Kiki returned with the half-empty bottle and started to refill Cutter’s glass, but Morgan put her hand over it to shield it before he could.
“Hey,” Cutter said.
“Hey, yourself, Jack. We came a long way to find you and…well, you should at least be a little happier to see us, don’t you think?”
Go away, Morgan
, he thought, but said nothing.
“Still haven’t taken it off yet,” Gauge commented.
Cutter stared down at his glass, shifting his fingers to hide his white-gold wedding ring. He had a strong desire to strike the man. But he held back. He’d done so once before and had busted two of his knuckles on the granite rock that served as the man’s a jaw. And the bigger problem with Gauge was that the man liked to hit back. Hard. The guy had a right haymaker that tended to leave anyone in its wake feeling as though they’d been run down by a battleship—or dead.
He glanced back at the wedding band on his finger.
No, of course I haven’t taken it off. They’ll have to cut it from my cold, dead finger.
Morgan cleared her throat. “It’s been what, Jack? A whole year?” She leaned forward and placed her elbows on the bar.

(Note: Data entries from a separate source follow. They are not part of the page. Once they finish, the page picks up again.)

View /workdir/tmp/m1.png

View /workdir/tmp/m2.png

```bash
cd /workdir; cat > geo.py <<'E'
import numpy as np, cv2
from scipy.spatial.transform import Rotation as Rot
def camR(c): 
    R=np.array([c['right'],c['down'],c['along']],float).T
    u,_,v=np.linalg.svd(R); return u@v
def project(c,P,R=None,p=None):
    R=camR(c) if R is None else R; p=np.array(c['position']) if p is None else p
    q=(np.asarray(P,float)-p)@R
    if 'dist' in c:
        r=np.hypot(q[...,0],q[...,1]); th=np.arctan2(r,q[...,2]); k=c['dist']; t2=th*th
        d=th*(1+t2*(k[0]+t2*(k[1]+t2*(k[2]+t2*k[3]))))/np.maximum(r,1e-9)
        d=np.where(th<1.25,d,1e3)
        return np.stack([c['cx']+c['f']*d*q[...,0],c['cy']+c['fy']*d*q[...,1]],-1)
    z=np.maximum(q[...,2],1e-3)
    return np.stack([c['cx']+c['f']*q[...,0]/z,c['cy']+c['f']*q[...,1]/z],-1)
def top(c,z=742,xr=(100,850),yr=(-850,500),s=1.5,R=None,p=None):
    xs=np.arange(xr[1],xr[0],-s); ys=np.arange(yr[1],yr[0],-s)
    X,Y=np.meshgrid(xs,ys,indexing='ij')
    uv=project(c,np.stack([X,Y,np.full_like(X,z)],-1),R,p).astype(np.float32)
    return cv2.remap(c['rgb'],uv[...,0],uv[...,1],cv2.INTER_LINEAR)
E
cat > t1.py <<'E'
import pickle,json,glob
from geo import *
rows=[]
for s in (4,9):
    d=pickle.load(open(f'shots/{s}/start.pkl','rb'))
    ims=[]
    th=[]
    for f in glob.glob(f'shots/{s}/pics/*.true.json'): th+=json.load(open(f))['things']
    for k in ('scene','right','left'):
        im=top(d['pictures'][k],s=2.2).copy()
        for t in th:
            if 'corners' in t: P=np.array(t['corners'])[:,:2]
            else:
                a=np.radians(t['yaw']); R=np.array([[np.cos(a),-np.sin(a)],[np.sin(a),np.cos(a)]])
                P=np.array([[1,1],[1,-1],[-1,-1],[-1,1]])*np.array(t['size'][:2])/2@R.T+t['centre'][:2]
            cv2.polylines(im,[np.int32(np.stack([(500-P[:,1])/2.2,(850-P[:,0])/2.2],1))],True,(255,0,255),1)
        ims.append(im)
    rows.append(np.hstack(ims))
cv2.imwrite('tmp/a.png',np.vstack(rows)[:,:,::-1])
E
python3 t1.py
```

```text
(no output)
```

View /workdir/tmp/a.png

Cutter stabbed out his cigarette and tapped another free from the pack in his pocket. Morgan snatched the smoke from his lips before he could light it and crushed it between her fingers and let the flakes of tobacco fall away. “Don’t you know those things will kill you?” When he didn’t respond, she continued. “You are a hard man to track down, Jackson Cutter.”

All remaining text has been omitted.